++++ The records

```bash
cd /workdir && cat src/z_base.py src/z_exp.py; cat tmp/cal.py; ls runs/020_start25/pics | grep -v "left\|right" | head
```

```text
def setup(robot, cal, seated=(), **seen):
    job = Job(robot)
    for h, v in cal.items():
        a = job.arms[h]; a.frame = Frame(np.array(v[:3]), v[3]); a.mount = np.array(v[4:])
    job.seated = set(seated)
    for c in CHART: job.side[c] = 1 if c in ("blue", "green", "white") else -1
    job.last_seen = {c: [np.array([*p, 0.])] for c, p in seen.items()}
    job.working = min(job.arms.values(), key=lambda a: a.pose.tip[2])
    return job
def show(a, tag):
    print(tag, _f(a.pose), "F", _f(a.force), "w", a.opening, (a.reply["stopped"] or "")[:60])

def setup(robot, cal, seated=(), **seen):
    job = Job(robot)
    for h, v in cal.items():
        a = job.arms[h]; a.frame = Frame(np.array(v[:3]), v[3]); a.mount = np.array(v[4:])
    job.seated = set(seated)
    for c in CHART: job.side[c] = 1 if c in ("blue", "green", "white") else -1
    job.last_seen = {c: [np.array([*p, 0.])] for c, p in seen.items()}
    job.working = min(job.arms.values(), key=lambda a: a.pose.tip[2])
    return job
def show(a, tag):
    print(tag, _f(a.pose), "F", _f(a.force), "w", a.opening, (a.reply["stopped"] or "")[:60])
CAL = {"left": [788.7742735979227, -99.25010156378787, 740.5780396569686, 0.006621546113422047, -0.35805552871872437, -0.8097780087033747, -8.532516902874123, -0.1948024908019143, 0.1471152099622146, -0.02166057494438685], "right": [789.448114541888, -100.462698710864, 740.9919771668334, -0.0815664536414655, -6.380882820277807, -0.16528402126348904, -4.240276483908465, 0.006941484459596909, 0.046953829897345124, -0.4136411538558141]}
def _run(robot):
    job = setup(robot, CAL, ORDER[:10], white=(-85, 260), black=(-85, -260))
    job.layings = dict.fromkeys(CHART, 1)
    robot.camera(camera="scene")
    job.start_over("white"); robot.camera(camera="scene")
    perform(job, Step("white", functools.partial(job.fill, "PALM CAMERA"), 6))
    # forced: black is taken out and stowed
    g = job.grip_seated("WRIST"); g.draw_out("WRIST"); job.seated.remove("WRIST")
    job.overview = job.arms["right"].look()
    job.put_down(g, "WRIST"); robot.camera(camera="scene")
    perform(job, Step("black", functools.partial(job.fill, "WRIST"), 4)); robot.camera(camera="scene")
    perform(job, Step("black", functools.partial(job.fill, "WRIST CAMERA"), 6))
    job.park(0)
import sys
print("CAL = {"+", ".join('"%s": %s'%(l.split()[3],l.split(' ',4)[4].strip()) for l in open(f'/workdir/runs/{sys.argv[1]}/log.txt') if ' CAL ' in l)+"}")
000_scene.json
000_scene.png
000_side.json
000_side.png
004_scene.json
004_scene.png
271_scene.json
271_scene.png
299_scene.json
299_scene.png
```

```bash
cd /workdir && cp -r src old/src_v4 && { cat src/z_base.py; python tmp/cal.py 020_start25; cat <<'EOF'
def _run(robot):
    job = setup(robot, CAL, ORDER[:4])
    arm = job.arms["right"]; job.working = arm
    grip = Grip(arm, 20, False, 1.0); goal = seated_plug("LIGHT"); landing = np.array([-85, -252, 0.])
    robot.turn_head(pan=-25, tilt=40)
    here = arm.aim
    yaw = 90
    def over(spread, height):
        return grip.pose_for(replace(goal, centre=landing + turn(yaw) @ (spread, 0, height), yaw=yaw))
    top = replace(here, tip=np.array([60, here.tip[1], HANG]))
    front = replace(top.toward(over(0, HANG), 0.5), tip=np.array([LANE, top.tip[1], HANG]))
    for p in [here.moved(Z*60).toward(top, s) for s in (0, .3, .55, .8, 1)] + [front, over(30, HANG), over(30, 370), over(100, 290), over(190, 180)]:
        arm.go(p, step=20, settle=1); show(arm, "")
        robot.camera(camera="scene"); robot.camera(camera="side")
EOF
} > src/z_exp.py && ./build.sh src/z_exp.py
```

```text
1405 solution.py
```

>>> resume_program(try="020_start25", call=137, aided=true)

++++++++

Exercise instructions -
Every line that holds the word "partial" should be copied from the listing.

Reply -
    perform(job, Step("white", functools.partial(job.fill, "PALM CAMERA"), 6))
    perform(job, Step("black", functools.partial(job.fill, "WRIST"), 4)); robot.camera(camera="scene")
    perform(job, Step("black", functools.partial(job.fill, "WRIST CAMERA"), 6))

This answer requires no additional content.